SAINT LAURENT/サンローラン(2014年製作の映画)
3.0
今日の試写会は「サンローラン」。アカデミー賞の外国語映画賞フランス代表作品、カンヌ国際映画祭コンペティション部門正式出品作品です。

60〜70年代、飛ぶ鳥を落とす勢いのイブ・サンローランが描かれる。美しいモデルをはべらせ夜毎パーティ的な派手な生活を送りながら自身は同性愛志向者という苦悩も抱えている。

前半はただひたすら美しい映像が続く。年ごとのコレクションが、その年に起こったニュース映像と分割された画面に同時に流される趣向がいい。ただ後半同性愛に目覚めてからのフレディ・マーキュリー風の方々とのまぐわいの映像は見るのが辛かったな。(女性は美しいと言っていましたが、BL好きの人じゃないとちと辛い)

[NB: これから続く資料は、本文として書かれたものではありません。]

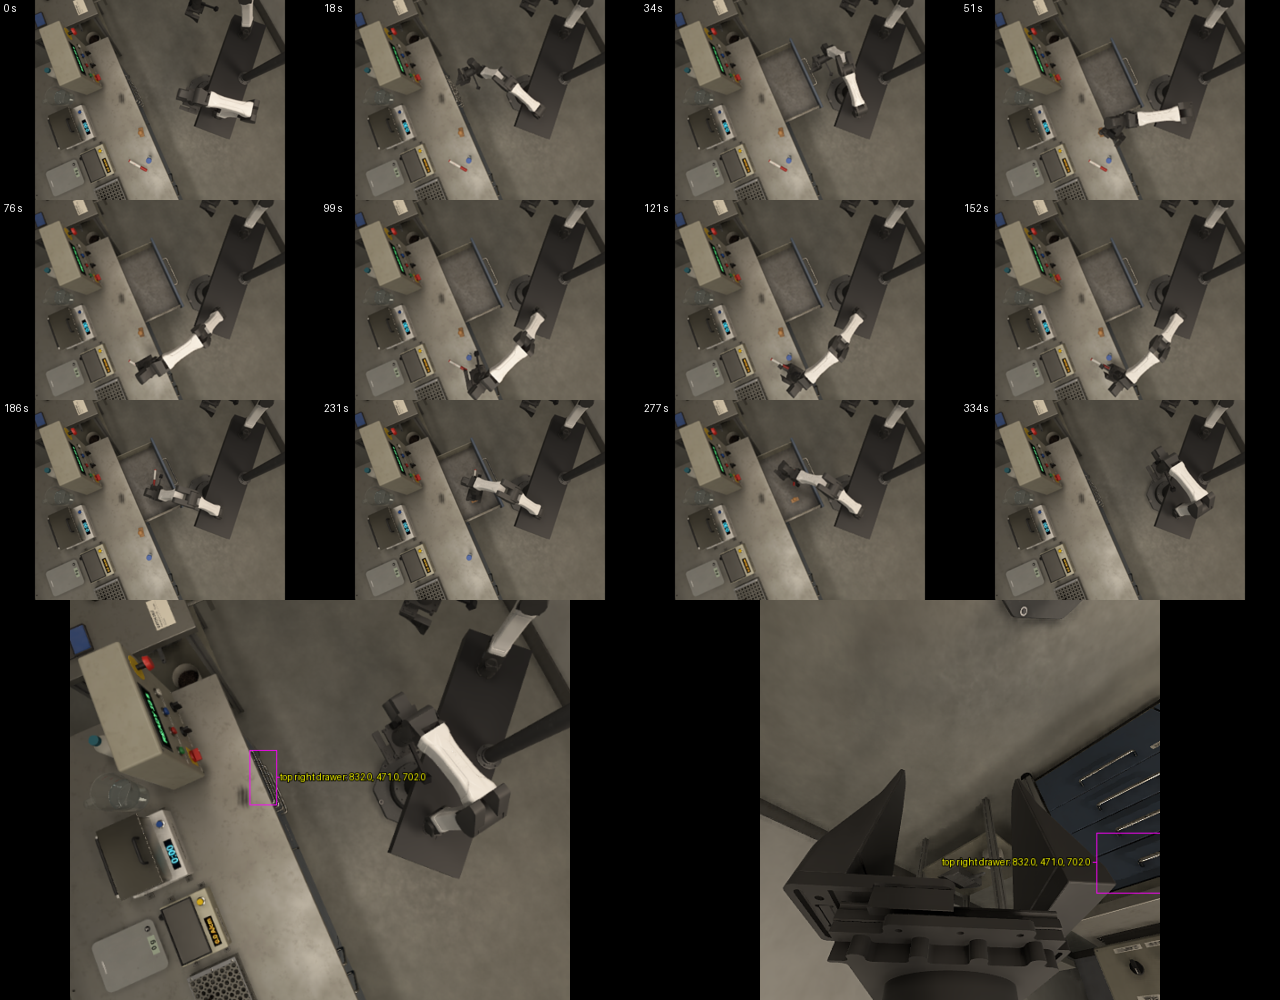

「その繊細さが彼を壊していく」というセリフがあるが、終盤サンローランは心を病んでいく。そしてラストを飾るのは病床の身でデザインをした'76コレクションの再現だ。画面を細かくカット割りしてドレスとシューズをそれぞれアップで見せたり、見せ方へのこだわりは斬新でスタイリッシュ。

全編サンローランのドレスはもちろんウォーホルや70年代のポップカルチャー満載で美しいが、150分はさすがに長い。意図がよくわからない時間軸の行ったり来たりや、終盤挿入される晩年のサンローラン(別役者)の件りはいらなかったんじゃないかな。でもファッション好きな人は要チェックです。